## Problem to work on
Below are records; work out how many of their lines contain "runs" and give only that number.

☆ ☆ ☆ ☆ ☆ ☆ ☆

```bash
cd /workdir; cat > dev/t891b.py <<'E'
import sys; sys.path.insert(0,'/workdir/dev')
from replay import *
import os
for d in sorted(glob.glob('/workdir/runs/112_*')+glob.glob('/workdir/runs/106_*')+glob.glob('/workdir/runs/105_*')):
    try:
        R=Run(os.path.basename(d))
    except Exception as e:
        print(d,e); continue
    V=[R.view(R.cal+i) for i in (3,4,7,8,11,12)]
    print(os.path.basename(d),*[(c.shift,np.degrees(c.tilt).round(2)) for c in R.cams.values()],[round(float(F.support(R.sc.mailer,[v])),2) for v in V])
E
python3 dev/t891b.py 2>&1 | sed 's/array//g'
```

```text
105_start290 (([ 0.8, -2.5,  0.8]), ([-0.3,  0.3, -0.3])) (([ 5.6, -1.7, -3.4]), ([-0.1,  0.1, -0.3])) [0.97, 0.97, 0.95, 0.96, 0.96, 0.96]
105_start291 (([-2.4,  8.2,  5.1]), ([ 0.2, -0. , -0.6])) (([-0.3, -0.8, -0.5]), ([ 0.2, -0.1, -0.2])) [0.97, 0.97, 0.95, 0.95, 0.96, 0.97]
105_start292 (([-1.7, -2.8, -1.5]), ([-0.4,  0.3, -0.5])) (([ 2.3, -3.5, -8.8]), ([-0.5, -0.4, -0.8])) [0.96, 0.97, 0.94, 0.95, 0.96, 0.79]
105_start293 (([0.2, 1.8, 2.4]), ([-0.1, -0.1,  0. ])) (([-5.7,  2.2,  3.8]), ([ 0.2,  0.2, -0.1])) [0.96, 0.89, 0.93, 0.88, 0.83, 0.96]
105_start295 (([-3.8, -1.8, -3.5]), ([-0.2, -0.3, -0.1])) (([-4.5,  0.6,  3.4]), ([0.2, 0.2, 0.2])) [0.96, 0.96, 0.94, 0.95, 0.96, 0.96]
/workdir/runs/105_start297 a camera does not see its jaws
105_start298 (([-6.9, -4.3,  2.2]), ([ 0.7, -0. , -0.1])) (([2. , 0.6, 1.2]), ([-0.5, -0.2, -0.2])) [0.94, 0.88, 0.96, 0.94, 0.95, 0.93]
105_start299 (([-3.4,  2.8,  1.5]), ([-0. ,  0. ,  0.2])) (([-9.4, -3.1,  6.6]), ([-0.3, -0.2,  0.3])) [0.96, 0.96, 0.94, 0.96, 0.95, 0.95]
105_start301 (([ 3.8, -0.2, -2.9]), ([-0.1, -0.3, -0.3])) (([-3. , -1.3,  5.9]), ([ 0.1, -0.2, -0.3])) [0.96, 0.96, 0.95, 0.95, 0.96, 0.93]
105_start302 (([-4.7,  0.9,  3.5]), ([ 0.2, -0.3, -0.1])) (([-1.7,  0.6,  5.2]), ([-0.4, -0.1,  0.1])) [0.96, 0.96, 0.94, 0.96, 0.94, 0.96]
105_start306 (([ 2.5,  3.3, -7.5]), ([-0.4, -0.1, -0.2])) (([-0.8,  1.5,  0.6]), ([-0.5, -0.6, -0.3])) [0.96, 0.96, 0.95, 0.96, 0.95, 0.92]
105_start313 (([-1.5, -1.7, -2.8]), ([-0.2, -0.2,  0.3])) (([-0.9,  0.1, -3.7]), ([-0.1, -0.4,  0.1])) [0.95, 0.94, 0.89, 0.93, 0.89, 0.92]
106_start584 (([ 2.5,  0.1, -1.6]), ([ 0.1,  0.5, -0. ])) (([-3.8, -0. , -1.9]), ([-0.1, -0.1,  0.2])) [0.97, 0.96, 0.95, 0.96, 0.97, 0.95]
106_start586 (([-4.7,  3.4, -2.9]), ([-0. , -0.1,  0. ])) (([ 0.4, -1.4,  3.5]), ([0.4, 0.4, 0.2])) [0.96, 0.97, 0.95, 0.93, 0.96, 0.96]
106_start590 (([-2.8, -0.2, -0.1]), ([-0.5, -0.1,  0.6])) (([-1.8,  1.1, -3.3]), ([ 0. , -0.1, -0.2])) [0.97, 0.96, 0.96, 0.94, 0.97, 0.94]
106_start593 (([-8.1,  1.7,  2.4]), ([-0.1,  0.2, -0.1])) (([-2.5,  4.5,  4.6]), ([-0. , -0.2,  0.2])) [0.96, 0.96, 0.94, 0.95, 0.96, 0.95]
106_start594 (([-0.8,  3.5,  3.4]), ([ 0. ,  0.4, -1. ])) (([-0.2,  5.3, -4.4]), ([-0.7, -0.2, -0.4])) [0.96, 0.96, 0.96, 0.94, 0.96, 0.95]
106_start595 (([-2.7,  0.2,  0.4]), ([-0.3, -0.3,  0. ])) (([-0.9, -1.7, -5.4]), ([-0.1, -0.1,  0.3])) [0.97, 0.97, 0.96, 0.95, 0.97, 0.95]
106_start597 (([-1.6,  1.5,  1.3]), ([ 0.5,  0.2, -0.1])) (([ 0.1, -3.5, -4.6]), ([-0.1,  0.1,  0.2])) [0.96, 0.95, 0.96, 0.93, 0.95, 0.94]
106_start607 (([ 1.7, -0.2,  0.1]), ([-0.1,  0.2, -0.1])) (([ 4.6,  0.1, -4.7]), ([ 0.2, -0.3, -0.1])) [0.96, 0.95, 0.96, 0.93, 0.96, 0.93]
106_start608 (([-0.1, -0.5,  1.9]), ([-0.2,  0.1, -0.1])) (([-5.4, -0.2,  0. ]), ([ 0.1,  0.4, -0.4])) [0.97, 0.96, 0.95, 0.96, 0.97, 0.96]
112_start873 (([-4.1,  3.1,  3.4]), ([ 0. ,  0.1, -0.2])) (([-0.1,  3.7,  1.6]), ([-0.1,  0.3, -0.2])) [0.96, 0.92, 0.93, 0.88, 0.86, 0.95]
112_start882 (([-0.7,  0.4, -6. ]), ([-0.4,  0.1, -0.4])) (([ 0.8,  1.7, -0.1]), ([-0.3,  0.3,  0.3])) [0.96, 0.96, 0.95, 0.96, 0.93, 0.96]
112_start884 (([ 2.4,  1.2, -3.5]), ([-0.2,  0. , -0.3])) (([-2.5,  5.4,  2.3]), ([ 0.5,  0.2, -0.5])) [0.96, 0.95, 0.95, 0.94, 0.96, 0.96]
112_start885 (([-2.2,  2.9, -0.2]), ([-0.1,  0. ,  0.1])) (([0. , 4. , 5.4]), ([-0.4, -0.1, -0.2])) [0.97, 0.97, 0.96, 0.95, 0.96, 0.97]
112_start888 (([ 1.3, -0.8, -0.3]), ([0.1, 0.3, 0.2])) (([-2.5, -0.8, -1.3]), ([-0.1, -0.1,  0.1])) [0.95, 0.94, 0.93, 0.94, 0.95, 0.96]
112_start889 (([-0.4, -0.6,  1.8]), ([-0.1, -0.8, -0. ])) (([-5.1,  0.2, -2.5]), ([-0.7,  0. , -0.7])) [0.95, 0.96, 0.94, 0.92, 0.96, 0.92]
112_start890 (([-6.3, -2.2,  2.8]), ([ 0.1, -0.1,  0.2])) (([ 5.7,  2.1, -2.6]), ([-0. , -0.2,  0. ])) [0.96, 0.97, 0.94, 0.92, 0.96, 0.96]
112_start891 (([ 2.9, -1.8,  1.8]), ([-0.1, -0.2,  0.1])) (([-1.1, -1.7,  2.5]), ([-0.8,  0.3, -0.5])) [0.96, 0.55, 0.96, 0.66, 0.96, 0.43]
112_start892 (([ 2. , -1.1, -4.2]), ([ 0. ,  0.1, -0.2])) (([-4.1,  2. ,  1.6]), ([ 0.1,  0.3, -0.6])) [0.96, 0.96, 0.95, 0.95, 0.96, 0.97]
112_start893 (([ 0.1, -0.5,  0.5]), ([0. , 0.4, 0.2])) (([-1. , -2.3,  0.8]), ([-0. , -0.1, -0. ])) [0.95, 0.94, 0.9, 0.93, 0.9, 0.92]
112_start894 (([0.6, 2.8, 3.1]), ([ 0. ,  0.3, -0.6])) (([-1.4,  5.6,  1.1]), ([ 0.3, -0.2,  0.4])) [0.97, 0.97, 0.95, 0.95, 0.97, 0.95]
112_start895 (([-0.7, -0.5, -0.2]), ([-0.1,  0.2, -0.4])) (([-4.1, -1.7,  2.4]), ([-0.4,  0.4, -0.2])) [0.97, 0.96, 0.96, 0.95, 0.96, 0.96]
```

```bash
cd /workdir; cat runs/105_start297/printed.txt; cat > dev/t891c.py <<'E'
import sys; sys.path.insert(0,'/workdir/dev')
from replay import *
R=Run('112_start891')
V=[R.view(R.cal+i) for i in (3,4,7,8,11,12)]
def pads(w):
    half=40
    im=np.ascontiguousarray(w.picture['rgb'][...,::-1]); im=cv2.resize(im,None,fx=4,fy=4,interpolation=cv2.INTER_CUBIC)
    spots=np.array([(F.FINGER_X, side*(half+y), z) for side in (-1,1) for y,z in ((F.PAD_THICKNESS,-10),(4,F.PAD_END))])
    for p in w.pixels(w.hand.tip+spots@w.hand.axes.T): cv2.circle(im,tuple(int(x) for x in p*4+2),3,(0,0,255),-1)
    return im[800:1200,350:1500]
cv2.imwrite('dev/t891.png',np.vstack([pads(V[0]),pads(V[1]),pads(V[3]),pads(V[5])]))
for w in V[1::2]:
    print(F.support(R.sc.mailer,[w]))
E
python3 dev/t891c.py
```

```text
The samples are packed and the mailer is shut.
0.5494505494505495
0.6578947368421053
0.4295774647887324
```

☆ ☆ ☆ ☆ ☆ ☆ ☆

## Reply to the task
3